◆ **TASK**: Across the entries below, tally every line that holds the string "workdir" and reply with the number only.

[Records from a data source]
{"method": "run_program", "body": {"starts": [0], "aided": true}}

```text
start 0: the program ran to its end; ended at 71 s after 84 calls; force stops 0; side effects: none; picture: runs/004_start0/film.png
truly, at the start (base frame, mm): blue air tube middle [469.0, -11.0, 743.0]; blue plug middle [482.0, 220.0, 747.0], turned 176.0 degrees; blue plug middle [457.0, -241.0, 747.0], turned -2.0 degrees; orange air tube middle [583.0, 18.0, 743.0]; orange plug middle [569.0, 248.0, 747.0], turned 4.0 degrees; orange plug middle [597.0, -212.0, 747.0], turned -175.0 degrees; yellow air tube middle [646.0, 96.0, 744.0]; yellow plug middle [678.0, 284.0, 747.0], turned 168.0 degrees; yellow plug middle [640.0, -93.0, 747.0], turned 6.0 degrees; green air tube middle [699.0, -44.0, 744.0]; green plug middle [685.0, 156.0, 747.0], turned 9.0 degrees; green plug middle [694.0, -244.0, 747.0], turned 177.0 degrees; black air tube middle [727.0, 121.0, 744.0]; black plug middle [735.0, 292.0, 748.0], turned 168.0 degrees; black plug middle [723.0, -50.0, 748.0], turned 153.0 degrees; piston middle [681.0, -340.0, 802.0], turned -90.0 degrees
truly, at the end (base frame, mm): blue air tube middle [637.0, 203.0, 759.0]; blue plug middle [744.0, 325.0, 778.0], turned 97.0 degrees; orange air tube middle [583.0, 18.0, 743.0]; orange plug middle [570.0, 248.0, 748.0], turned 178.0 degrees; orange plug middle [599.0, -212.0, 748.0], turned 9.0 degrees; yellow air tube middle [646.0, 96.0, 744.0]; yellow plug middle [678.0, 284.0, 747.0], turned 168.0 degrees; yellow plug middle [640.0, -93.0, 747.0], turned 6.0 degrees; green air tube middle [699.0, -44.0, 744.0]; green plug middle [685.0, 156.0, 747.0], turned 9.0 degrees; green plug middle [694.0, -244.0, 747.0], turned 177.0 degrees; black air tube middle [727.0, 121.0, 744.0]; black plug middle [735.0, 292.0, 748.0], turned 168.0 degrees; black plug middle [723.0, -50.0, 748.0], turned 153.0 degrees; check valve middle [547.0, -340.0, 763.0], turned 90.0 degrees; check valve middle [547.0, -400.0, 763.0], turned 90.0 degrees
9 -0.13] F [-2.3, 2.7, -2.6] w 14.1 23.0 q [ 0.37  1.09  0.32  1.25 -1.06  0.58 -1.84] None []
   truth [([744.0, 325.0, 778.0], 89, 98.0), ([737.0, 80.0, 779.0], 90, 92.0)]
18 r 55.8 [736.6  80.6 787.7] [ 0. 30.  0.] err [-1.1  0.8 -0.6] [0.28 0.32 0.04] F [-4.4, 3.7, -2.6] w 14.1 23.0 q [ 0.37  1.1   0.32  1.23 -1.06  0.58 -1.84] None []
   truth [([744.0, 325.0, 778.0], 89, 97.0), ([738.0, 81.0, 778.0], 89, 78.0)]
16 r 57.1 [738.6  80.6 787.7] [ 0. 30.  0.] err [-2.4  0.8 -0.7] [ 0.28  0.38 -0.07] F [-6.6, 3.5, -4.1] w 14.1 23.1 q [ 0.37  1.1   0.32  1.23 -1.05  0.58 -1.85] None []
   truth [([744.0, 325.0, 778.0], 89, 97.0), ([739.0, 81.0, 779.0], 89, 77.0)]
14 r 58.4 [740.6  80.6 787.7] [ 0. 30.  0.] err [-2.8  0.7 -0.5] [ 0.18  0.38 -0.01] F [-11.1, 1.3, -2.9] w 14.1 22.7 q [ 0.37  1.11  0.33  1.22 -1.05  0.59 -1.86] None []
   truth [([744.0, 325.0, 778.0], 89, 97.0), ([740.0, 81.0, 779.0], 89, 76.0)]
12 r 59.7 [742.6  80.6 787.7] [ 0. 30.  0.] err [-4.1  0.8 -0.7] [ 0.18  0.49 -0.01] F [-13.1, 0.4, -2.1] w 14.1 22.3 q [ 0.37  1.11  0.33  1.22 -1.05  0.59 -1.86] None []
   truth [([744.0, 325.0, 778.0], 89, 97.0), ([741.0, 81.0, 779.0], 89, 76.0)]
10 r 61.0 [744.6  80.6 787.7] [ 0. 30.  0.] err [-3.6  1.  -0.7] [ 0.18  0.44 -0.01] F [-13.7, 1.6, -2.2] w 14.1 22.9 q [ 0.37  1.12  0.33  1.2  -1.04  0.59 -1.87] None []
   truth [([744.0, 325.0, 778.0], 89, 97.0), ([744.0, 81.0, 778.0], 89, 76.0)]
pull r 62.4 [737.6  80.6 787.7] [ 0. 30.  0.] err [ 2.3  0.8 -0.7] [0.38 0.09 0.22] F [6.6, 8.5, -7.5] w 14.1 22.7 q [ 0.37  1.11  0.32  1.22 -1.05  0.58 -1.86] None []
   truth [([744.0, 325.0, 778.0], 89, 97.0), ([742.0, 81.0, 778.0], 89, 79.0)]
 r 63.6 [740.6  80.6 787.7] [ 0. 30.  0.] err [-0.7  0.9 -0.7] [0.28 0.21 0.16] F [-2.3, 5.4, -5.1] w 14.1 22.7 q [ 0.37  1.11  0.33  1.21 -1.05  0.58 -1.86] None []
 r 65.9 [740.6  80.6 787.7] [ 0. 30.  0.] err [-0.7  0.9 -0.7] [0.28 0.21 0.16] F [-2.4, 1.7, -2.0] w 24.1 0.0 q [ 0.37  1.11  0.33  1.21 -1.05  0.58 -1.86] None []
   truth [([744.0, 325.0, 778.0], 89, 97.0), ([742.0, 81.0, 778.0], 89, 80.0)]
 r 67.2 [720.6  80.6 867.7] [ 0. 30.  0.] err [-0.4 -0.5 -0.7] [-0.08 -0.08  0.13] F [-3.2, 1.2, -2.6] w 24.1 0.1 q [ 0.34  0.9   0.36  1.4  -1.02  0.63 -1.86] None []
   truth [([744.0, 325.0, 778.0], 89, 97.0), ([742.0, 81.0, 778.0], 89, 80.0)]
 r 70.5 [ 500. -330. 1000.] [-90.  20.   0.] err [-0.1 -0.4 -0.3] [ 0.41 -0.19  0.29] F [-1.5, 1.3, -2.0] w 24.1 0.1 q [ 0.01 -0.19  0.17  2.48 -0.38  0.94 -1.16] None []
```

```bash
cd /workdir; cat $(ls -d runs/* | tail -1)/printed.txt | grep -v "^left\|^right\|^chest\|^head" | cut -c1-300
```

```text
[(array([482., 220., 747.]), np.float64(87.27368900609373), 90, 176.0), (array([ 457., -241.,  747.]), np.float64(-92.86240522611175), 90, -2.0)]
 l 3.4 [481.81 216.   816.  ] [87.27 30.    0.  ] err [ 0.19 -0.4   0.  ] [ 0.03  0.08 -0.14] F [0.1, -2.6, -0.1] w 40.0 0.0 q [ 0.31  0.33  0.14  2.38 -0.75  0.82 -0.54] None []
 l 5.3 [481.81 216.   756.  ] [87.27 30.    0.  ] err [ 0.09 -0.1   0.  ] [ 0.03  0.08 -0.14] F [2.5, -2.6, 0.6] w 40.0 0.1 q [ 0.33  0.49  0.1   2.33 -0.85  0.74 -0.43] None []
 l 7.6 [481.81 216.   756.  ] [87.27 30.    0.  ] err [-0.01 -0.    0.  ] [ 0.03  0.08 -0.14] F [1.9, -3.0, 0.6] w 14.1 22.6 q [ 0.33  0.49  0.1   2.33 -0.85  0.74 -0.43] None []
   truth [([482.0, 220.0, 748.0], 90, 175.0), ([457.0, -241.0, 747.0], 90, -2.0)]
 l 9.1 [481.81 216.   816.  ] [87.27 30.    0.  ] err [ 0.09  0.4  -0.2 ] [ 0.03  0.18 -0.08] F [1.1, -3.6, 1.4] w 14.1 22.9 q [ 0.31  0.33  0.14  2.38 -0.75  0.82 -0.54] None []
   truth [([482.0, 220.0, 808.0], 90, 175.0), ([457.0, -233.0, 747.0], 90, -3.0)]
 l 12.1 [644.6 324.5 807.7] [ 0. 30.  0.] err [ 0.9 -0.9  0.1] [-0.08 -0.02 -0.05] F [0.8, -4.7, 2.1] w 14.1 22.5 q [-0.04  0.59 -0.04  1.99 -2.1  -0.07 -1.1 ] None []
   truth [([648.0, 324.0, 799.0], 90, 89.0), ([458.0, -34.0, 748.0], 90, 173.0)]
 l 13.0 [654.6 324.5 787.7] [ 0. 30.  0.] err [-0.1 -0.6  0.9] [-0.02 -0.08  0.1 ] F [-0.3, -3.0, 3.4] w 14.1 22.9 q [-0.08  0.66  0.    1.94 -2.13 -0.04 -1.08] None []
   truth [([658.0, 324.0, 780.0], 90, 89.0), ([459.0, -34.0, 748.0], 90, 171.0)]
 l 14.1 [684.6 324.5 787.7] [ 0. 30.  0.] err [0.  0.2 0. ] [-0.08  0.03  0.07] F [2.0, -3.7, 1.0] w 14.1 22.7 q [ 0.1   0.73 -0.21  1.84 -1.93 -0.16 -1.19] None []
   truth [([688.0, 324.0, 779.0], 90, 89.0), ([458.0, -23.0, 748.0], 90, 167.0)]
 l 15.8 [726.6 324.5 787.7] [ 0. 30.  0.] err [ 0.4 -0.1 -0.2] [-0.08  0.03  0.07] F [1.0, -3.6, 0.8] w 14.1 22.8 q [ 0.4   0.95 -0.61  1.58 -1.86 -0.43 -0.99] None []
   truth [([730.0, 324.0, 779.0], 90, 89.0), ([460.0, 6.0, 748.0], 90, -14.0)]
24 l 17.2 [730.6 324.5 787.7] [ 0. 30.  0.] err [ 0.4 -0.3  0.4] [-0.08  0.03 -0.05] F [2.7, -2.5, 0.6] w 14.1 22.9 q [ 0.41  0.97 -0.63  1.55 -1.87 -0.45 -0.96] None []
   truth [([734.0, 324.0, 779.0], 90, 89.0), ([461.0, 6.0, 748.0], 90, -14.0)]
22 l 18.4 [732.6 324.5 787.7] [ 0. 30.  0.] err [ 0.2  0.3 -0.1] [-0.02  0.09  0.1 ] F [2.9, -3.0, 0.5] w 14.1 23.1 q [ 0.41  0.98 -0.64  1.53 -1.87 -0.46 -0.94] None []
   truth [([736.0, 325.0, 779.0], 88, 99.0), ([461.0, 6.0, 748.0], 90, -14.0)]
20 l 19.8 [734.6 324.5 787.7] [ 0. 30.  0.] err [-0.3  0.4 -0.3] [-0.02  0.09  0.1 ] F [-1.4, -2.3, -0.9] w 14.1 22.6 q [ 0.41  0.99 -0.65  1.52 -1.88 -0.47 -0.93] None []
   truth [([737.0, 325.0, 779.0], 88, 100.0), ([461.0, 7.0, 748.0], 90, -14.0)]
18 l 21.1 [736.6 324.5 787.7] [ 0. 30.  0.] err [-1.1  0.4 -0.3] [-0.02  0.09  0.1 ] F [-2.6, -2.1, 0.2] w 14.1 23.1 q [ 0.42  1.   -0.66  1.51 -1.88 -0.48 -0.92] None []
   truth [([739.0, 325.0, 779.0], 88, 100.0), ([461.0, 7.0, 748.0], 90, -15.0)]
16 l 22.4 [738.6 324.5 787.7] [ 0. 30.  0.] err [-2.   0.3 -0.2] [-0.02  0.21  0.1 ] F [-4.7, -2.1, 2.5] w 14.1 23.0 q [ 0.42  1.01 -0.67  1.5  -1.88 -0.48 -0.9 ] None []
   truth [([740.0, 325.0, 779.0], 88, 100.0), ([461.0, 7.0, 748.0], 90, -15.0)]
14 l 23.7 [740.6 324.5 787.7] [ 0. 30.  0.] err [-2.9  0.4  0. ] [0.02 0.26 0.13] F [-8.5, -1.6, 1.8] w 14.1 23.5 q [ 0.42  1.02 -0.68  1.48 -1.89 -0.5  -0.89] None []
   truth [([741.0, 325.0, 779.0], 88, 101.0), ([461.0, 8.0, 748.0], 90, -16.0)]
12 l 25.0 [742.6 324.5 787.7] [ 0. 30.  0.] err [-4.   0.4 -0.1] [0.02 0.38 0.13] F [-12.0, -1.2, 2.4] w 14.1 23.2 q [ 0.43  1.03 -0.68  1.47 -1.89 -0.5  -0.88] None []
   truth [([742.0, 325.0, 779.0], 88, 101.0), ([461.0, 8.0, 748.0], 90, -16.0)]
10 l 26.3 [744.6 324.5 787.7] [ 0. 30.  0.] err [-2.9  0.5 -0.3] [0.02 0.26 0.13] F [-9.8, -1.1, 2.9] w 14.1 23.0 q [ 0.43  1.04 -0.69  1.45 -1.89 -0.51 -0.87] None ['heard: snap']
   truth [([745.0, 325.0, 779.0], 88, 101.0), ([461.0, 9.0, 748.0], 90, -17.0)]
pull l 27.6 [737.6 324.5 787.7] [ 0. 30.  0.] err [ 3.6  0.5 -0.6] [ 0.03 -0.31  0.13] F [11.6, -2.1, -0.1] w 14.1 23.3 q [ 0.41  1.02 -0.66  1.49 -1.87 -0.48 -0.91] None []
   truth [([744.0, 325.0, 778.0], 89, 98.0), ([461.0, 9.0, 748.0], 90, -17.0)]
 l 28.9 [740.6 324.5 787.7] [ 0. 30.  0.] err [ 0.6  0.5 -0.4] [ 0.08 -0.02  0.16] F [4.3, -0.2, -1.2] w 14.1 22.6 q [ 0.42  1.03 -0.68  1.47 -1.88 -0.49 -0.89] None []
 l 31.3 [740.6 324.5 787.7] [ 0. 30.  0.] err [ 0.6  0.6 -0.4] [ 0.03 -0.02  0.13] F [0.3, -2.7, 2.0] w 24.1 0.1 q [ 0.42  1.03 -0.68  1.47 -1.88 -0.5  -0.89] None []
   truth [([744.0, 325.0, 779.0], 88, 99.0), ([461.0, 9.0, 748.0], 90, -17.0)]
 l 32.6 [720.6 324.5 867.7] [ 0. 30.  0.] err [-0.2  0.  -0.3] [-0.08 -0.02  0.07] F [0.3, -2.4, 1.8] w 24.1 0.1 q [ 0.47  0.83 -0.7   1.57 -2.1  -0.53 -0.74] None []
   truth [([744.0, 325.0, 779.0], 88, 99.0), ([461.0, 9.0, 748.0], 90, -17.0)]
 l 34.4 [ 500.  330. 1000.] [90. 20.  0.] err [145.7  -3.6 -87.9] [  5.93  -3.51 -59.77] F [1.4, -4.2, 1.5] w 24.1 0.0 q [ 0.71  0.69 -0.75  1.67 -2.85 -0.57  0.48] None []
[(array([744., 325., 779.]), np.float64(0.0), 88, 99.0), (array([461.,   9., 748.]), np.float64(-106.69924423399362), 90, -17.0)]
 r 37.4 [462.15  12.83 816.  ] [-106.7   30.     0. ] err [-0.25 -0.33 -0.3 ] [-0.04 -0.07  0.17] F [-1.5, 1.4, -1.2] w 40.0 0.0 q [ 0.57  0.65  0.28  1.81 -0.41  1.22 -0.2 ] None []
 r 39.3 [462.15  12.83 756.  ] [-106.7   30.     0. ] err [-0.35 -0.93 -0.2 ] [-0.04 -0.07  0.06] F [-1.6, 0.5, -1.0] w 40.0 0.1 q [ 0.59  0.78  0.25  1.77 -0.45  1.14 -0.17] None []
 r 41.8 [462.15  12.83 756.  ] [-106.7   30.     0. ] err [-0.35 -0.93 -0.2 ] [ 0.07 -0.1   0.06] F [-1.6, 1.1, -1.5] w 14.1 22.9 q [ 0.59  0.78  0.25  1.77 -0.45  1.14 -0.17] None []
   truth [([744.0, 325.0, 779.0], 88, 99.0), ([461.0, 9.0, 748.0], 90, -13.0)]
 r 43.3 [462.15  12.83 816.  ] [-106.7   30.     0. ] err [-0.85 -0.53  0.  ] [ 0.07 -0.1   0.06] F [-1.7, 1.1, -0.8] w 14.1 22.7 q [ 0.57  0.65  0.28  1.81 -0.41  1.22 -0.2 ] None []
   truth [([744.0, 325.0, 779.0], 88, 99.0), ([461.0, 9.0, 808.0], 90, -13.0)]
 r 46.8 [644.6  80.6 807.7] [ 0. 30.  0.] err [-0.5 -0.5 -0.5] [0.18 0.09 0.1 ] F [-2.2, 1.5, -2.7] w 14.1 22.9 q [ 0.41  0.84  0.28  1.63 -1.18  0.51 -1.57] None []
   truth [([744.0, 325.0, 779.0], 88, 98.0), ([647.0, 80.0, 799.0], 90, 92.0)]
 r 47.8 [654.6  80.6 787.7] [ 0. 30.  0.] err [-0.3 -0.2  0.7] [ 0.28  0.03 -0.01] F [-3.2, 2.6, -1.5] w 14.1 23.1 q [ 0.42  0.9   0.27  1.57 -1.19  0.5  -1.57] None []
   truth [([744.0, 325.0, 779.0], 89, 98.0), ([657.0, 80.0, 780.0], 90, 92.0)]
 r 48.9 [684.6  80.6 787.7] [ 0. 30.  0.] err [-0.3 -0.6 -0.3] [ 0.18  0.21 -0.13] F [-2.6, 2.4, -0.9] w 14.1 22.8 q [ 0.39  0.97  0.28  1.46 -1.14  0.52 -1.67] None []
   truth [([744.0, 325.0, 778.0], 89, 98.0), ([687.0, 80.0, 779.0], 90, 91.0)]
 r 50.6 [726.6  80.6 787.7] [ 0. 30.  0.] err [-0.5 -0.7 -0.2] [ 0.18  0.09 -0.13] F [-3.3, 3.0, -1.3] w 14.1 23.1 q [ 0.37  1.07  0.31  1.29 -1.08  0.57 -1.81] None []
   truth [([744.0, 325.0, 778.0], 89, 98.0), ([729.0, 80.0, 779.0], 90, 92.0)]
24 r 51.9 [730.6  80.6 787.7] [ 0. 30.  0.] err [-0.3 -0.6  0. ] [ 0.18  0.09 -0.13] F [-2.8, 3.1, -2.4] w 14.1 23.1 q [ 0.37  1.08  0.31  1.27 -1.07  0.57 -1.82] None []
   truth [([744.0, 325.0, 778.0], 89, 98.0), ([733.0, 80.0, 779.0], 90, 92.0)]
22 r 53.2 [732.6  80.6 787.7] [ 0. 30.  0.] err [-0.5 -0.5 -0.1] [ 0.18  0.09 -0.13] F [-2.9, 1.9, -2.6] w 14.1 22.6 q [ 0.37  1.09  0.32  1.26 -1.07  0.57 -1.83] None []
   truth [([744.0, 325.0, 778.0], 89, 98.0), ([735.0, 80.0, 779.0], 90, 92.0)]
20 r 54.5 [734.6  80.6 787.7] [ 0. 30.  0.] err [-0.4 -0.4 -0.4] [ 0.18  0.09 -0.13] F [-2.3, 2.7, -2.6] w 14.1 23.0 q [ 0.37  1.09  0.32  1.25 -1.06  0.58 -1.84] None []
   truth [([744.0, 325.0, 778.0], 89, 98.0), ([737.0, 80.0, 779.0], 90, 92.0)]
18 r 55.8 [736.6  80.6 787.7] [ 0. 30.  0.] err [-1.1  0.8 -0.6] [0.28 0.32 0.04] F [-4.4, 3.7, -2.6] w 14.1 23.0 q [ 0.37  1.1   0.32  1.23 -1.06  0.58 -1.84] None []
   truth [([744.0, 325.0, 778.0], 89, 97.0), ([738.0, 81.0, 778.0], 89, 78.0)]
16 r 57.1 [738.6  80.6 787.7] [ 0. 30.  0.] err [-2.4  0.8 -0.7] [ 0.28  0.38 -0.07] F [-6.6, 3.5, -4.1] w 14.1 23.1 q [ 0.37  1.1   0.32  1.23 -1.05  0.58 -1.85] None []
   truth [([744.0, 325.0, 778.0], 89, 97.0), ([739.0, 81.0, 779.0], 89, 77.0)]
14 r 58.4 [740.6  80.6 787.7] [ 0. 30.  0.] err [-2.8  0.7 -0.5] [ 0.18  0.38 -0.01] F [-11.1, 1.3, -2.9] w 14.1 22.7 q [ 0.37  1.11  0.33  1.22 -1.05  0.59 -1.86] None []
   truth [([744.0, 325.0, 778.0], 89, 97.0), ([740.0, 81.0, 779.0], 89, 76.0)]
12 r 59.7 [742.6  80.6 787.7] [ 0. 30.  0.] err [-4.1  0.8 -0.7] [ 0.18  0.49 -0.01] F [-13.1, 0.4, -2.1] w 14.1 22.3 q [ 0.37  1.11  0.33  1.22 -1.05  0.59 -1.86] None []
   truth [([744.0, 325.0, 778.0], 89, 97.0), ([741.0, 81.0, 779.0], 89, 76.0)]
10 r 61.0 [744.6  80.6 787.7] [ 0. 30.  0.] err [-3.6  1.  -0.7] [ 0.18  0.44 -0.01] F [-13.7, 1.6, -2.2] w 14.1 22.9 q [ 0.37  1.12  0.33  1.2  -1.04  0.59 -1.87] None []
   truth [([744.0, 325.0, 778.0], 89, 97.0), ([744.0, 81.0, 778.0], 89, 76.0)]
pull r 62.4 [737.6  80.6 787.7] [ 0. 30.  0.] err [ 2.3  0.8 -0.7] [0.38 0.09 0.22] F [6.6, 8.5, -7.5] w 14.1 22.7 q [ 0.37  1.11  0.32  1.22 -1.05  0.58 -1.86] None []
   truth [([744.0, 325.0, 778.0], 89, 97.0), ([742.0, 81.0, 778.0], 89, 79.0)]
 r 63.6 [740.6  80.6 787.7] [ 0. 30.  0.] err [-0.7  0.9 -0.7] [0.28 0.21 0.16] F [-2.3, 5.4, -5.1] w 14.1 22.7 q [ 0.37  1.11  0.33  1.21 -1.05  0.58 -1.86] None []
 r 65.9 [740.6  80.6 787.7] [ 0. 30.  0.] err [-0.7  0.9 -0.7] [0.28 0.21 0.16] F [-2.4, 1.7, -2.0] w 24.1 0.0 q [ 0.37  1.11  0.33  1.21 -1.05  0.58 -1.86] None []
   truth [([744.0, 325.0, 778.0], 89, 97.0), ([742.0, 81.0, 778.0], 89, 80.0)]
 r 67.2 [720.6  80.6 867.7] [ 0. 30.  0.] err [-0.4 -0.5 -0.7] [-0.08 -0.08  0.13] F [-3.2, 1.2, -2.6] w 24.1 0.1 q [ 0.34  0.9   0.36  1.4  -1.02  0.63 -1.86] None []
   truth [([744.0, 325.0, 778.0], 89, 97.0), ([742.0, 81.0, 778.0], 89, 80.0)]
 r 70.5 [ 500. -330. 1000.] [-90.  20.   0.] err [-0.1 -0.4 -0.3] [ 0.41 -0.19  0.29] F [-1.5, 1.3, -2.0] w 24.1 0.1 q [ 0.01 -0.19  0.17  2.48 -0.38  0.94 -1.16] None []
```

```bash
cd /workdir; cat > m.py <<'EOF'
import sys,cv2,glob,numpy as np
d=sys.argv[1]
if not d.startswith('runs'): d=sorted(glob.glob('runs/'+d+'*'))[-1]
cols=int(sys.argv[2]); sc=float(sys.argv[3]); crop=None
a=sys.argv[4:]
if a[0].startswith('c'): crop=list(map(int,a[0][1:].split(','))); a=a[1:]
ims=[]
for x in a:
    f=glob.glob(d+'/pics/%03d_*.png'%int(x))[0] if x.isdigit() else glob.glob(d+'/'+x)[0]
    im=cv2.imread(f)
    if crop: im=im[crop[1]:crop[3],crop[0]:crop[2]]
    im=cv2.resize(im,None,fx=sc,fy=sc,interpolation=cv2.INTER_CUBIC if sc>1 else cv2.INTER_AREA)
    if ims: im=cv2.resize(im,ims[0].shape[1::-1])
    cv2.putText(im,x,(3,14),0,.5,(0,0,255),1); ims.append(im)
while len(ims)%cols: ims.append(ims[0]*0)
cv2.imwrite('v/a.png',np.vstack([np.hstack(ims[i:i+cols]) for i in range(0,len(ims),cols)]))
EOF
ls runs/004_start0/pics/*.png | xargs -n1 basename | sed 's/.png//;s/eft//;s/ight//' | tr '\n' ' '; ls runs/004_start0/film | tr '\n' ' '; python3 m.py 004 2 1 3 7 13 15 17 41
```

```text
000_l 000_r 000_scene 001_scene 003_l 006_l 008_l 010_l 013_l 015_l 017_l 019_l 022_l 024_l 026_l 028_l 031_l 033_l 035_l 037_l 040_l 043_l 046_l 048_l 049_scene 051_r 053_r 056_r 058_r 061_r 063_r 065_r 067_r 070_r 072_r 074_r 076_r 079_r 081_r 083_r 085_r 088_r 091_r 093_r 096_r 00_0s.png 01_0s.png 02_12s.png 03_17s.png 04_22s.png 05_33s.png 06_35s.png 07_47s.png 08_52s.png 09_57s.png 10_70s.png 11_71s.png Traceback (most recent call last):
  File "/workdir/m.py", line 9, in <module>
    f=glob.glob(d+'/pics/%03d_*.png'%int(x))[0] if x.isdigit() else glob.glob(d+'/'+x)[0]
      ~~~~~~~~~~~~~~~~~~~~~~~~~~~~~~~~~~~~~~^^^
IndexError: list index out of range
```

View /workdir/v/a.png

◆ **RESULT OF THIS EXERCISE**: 4